5b. Trias (Excursions 12 and 13)
The Permian in Arran is succeeded by a thick series of sedimentary rocks including all or part of the Lamlash Beds and the entire sequence of the Auchenhew Beds. The identification of this succession with the Triassic System rests on the recognition of microfossils of late Early or early Middle Triassic age in the lower part of the Auchenhew Beds (Warrington 1973) and the occurrence of black shales of Rhaetic age on top.
(1) Lamlash Beds. The lower part of this succession is composed mainly of thin-bedded, generally soft, medium-grained sandstones of a reddish or purplish colour. Interbedded with these occur occasional pebbly or conglomerate bands, while locally bands of red mudstone or sandy mudstone showing sun-cracked and ripple-marked surfaces are present. Good sections are available along the Clauchlands shore, at various localities between Lam-lash and Whiting Bay, in the Lag a'Bheith, in Monamore Glen and in the Machrie District. Some of the more massive sandstones have been locally quarried for building stone, for example at Lamlash.
The upper part of the succession, referred to by Tyrrell (1928, p. 77) as the Glen Dubh Sandstone, is formed by a series of massive, variegated and often calcareous sandstones. They are exposed on the southern slopes of Glen Dubh above its junction with Glen Ormidale, but probably the best sections are seen at Largybeg where the weathering out of the calcareous cement has given rise to an irregularly channelled and pitted appearance on the rock surfaces. Similar sandstones also occur in exposures on the west side of the island — in Ballymichael Glen and in the Machrie Water roughly 1.6km from its mouth.

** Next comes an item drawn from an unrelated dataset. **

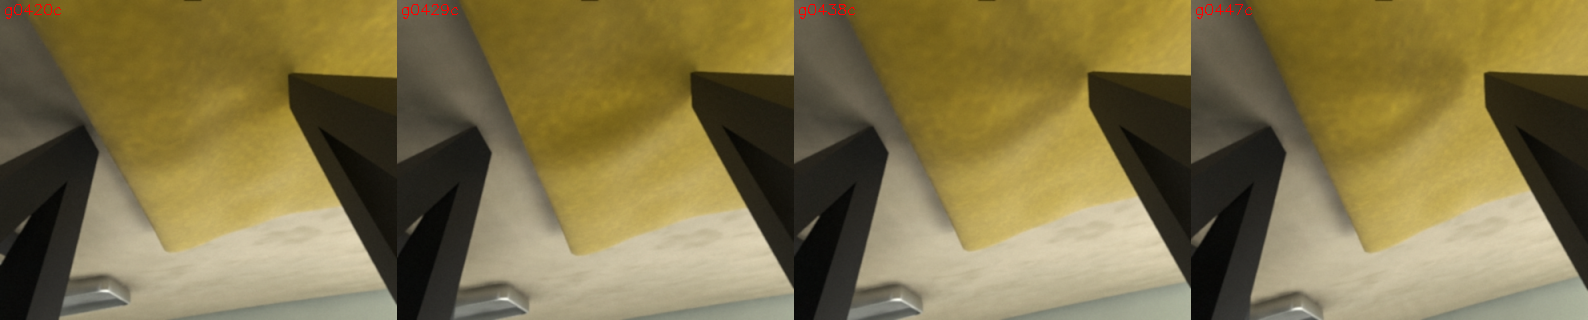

(2) Auchenhew Beds. The Lamlash Beds are succeeded by a thick series of sedimentary rocks which in their lithological characters present a strong contrast to those lower in the New Red Sandstone of Arran. They include variegated, often green-spotted shales and marls, fine-grained sandstones mottled in grey and reddish tints and sometimes calcareous, together with frequent bands of pale-coloured, nodular impure limestone or cornstone. These beds were originally referred to the Trias on account of their general similarity to the Trias of the North of England. Their total thickness in Arran is of the order of 300m or more. It is considered by Warrington (1973, p. 114) that the Auchenhew Beds represent an almost complete sequence of the Middle and Upper Trias: this, by implication, would indicate a Lower Trias or Bunter Sandstone age for much or all of the Lamlash Beds.
The Auchenhew Beds form the country rocks over a large area in the southern part of Arran and many excellent shore and cliff exposures are available to the student along the coast from near Largybeg Point to a little north of Drumadoon Point. Good exposures can also be seen in many of the streams draining the central plateau, for example, in the northern headwaters of the Glenashdale Burn and in the Allt Mòr, the Levencorroch Burn and the Sliddery Water, all reaching the sea along the south coast.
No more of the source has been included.